Partition function estimators

The main methods to compute partition functions. To see the details of how the partition function is computed with tensor network methods, we refer to the quimb documentation. But the important message is that they can compute the partition function relatively efficiently for system sizes up to 70 qubits as long as the underlying graph is sufficiently sparse.

For the Markov chain method, a more detailed explanation may be found in the corresponding page in the auxilliary modules, see Markov chain methods. Their main advantage is that they can compute partition functions for significantly larger system sizes, up to thousands of qubits. However, they generally obtain loser estimates and for smaller sizes the tensor networks are faster.

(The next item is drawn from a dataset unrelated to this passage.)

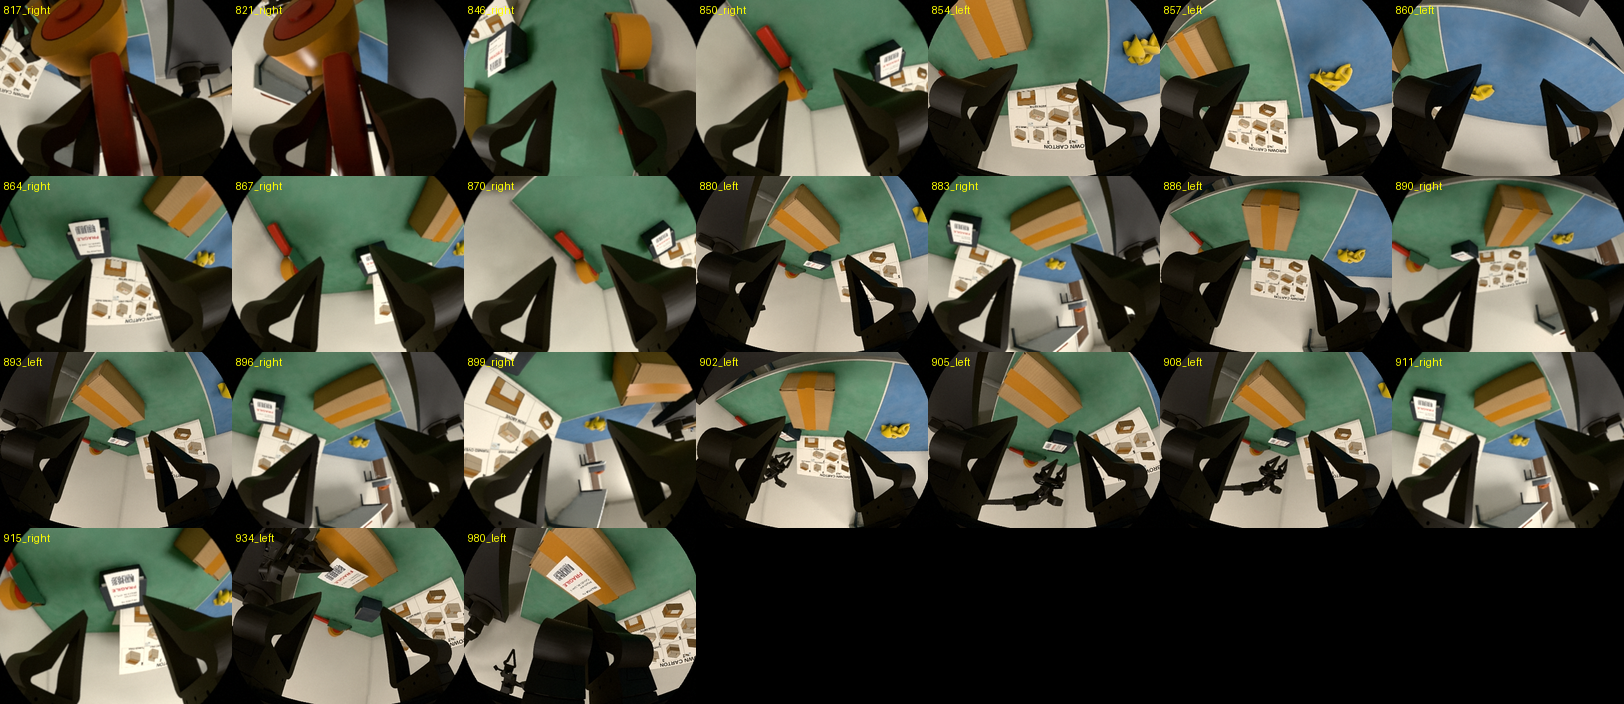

class partfunc_estimators.external_field(b)

This class creates a callable for the external field that is required for the quimb tensor network contraction algorithm for Ising models.

partfunc_estimators.partition_function_estimator_Ising(beta0, beta1, A, method, b=0, step_size=0.05, samples=1000)

Returns the value of the log partition function of the Ising model defined by the matrix A and with external field b for all inverse temperatures in the interval [beta0,beta1]. The partition function is evaluated at every step-size. The method can either be Tensor networks or Monte Carlo. For Monte Carlo methods, the annealing schedule and the number of samples will be set automatically. Note that for Monte Carlo methods it could be the case that the estimate is not reliable for high values of beta1. Tensor network methods, on the other hand, cannot handle very large instances.

Returns

a list of inverse temperatures and the corresponding log partition functions.

Return type

[betas,partitions] ([list of floats, list of floats])

Parameters
  • beta0 (float) – initial inverse temperature.

  • beta1 (float) – final inverse temperature.

  • A (scipy sparse matrix) – the (weighted) adjacency matrix of the Ising model whose energy we wish to minimize.

  • b (vector) – the external fields.

  • method (str) – either ‘TN’ or ‘MC’. Determines which method will be used to compute the partition function. TN is tensor network, MC is Monte Carlo.

  • step_size (float) – interval at which we evaluate the partition function.

  • samples (int) – only applies to the MC method. How many samples we take at each value of beta to estimate the partition function.

class partfunc_estimators.weights_graph(G)

This class creates a callable for the weight of an edge from the adjacency matrix. This is required for the quimb tensor network contraction algorithm for Ising models.